A conclusão de Zaccone é que a violência policial não é um erro de procedimento de alguns policiais despreparados, é uma política de Estado[2].

Não se pode dizer que esta seja uma avaliação propriamente isolada, restrita, localizada. O país tem índices de letalidade policial muito expressivos — de acordo com o Anuário Brasileiro da Segurança Pública, entre 2009 e 2016 foram 21.982 brasileiros mortos em ações policiais[3] — e uma cultura relativamente diminuta de responsabilização criminal.
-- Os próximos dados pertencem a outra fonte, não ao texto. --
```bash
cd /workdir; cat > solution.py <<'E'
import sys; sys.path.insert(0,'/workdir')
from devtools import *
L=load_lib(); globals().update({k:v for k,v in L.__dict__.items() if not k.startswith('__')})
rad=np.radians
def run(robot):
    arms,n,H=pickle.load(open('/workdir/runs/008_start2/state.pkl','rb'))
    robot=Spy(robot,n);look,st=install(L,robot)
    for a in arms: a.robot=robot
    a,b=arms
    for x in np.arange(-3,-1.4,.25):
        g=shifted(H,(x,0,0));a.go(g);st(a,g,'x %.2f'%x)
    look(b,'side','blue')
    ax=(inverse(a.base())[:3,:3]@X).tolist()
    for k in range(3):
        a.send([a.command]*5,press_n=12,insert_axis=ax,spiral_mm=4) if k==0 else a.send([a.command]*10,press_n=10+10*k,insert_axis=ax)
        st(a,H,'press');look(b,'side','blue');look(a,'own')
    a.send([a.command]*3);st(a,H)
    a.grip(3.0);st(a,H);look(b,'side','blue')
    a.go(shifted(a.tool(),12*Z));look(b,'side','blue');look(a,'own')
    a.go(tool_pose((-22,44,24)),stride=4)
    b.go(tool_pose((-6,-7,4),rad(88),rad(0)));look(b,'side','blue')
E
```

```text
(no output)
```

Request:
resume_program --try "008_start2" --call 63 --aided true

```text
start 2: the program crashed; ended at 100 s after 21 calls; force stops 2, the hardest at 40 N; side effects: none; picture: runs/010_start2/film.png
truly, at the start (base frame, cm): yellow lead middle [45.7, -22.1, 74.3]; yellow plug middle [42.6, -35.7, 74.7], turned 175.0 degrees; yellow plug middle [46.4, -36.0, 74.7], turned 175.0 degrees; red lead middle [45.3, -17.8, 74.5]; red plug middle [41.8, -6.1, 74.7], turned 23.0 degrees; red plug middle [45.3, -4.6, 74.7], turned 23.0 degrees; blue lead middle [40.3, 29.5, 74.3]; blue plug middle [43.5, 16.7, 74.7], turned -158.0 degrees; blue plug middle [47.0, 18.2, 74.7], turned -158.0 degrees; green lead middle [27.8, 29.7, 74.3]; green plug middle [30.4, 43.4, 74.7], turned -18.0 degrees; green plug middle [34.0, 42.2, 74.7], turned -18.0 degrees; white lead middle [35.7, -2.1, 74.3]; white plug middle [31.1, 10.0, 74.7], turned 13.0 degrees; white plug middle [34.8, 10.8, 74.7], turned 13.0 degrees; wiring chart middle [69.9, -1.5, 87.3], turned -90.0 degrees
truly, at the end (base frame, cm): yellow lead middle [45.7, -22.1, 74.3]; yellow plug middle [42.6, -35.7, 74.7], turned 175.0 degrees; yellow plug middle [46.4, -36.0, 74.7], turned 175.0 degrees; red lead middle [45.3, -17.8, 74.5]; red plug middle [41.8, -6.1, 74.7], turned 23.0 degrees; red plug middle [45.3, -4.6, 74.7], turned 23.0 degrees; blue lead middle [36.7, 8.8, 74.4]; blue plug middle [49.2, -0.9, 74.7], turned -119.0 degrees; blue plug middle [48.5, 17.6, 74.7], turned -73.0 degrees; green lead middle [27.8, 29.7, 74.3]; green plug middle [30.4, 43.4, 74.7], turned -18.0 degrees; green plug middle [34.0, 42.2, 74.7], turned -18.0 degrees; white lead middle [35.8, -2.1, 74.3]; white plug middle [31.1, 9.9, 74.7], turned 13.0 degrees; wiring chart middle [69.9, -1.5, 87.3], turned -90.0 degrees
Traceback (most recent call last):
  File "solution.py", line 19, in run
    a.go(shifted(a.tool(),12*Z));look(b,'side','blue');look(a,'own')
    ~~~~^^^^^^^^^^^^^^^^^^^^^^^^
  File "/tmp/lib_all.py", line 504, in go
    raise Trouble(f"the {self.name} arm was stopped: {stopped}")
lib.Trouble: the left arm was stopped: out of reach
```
Sem contar os estímulos que vez por outra ainda são expedidos pelas autoridades, como por exemplo, a proposta contida no Projeto da Lei "Anticrime", do então ministro da Justiça, Sergio Moro, em defesa da ampliação da "excludente de ilicitude" — sobretudo dirigida aos homicídios resultantes de intervenção policial —, ou o indulto despedida de Jair Bolsonaro, explicitamente em benefício dos policiais envolvidos no "massacre do Carandiru".

A questão que pretendemos abordar neste artigo, porém, não se dirige à apuração criminal dos atos de violência estatal, cobertos, se não pela complacência explícita, muitas vezes pela investigação displicente, convergindo com a presunção quase absoluta de inocência, que nessa seara responde pelo nome de "autos de resistência". A discussão que aqui se pretende, todavia, é o impacto desta violência na responsabilidade civil do Estado.

Pela teoria do risco administrativo, adotada no Brasil para a responsabilidade civil do Estado (artigo 37, §6º, da CR), por deter a maior parte das atividades em suas mãos, com a assunção dos riscos inerentes, deve o Estado responder objetivamente (ou seja, independentemente de culpa), pelos danos que seus agentes públicos, nessa qualidade, causarem a terceiros.

Para que haja a responsabilização objetiva do Estado, pois, necessária a existência de conduta, dano e nexo de causalidade entre os dois. Na eventualidade de uma ação policial (conduta) da qual resulte morte (dano) causada por projéteis provenientes do revólver empunhado pelo servidor público policial (nexo causal), por exemplo, a obrigação de indenizar os familiares da vítima encontra-se configurada, desde que não haja excludente da ilicitude do ato, a romper o liame causal — e a delinear a higidez da ação estatal.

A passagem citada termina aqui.